A falsa questão do diploma
Por José Milton Santos*
Periodicamente, a regulamentação da profissão de jornalista é questionada, seja através da própria imprensa, seja através de ações na Justiça. É bom lembrar que, embora a luta pela regulamentação remonte ao início do século passado, o movimento efetivo que logrou resultado articulou-se a partir de Minas Gerais na década de 1960.*Jornalista, professor e diretor de Relações Institucionais do Sindicato dos Jornalistas Profissionais de Minas Gerais. Texto publicado no site da Fenaj.
Há vinte anos, uma assembléia do sindicato mineiro aprovou o documento intitulado “A regulamentação profissional do jornalista e a liberdade de imprensa”, com a participação de profissionais de veículos, professores e estudantes dos três cursos de Jornalismo então existentes no estado, do qual reproduzimos as partes mais importantes:
“Os jornalistas profissionais de Belo Horizonte, professores e estudantes dos cursos de comunicação do estado, representados por suas lideranças, reiteram nesta Assembléia sua posição em defesa da mais importante conquista da categoria, fruto de anos de luta das mais autênticas lideranças da classe: a regulamentação do exercício da profissão.
Liberdade de expressão
Dizem os defensores da ‘desregulamentação’ da profissão – pois é isto que está em pauta atrás da extinção da obrigatoriedade do diploma para o exercício profissional do jornalismo – que o atual sistema de acesso à profissão é antidemocrático e cerceador da liberdade de expressão.
Hoje o critério (para admissão) é competência comprovada num mercado altamente competitivo. O que assegura ao profissional o acesso à carreira e a sua permanência no mercado é exatamente o que faz o sucesso ou o fracasso de outros profissionais de qualquer categoria: seu talento e competência no trabalho.
Por outro lado, a liberdade de expressão, em momento algum é atingida pela regulamentação, dada a própria característica básica da profissão: jornalista é um processador do pensamento alheio, das diferentes correntes e lideranças da sociedade; é um mediador, um facilitador da compreensão da mensagem, um servidor fiel da liberdade de expressão, na medida em que é o seu trabalho que favorece e estimula o diálogo no nível das diferentes comunidades.
Aperfeiçoamento e retrocesso
Estamos convictos – e esta é uma posição compartilhada por jornalistas de todo o mundo – de que a informação é um bem público de fundamental importância para o crescimento da sociedade e que os profissionais que nela atuam devem ser mais que bons redatores e talentosos utilizadores de linguagens. Estes profissionais devem ter uma preparação universitária capaz de levá-los a superar a aparência dos fatos que divulgam e analisam, de modo a apresentar aos leitores um conhecimento mais pleno daquilo que acontece em nosso meio.

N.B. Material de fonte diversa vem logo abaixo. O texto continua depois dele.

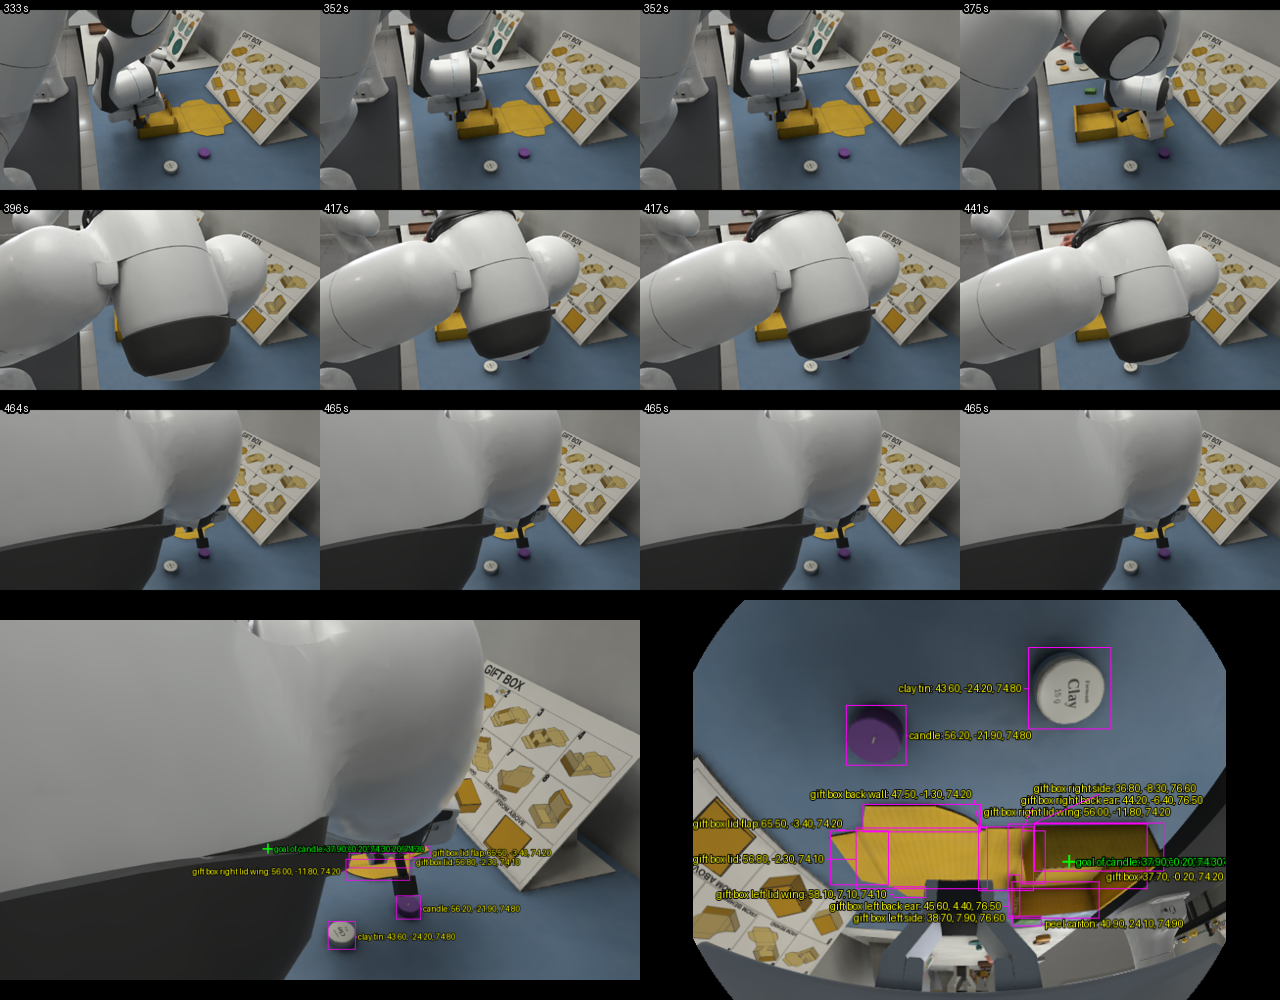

Só o despertar intelectual adquirido nas universidades e prolongado e aprofundado na vivência profissional permite ao jornalista captar a realidade subjacente aos fatos e elaborar notícias que não escondam ângulos (econômicos, políticos, psicológicos etc.) perceptíveis apenas àqueles que se preocupam com as causas de tudo que acontece.
A própria evolução tecnológica dos meios de comunicação e as imensas transformações sociais, políticas e econômicas por que passou o país revelam a necessidade de melhor formação dos profissionais da área. No momento em que as empresas jornalísticas buscam continuamente seu aperfeiçoamento tecnológico atualizando seus parques gráficos e equipamentos de produção da informação é, no mínimo, muito estranho que elas mesmas venham à luta na tele-radiodifusão em prol do direito de contar com profissionais menos qualificados.
Riscos no precedente
O que se deseja, na verdade, com a ‘desregulamentação’ do exercício do jornalismo é enfraquecer a luta conjunta dos profissionais que recentemente conseguiram ter sua profissão – após longos anos de dedicação e trabalho – reconhecida e regulamentada por lei.
Trata-se de uma estratégia mais ampla dos patrões, além de criar perigoso precedente para outras categorias, que visa a dificultar a regulamentação das novas profissões que vão surgindo e que, desse reconhecimento, possam melhorar sua luta por condições satisfatórias de trabalho e salário.
A regulamentação é uma conquista dos trabalhadores jornalistas. Consideramos qualquer ameaça a esta posição um grave retrocesso e alertamos os companheiros de outras categorias profissionais para os riscos embutidos no precedente que seria aberto.”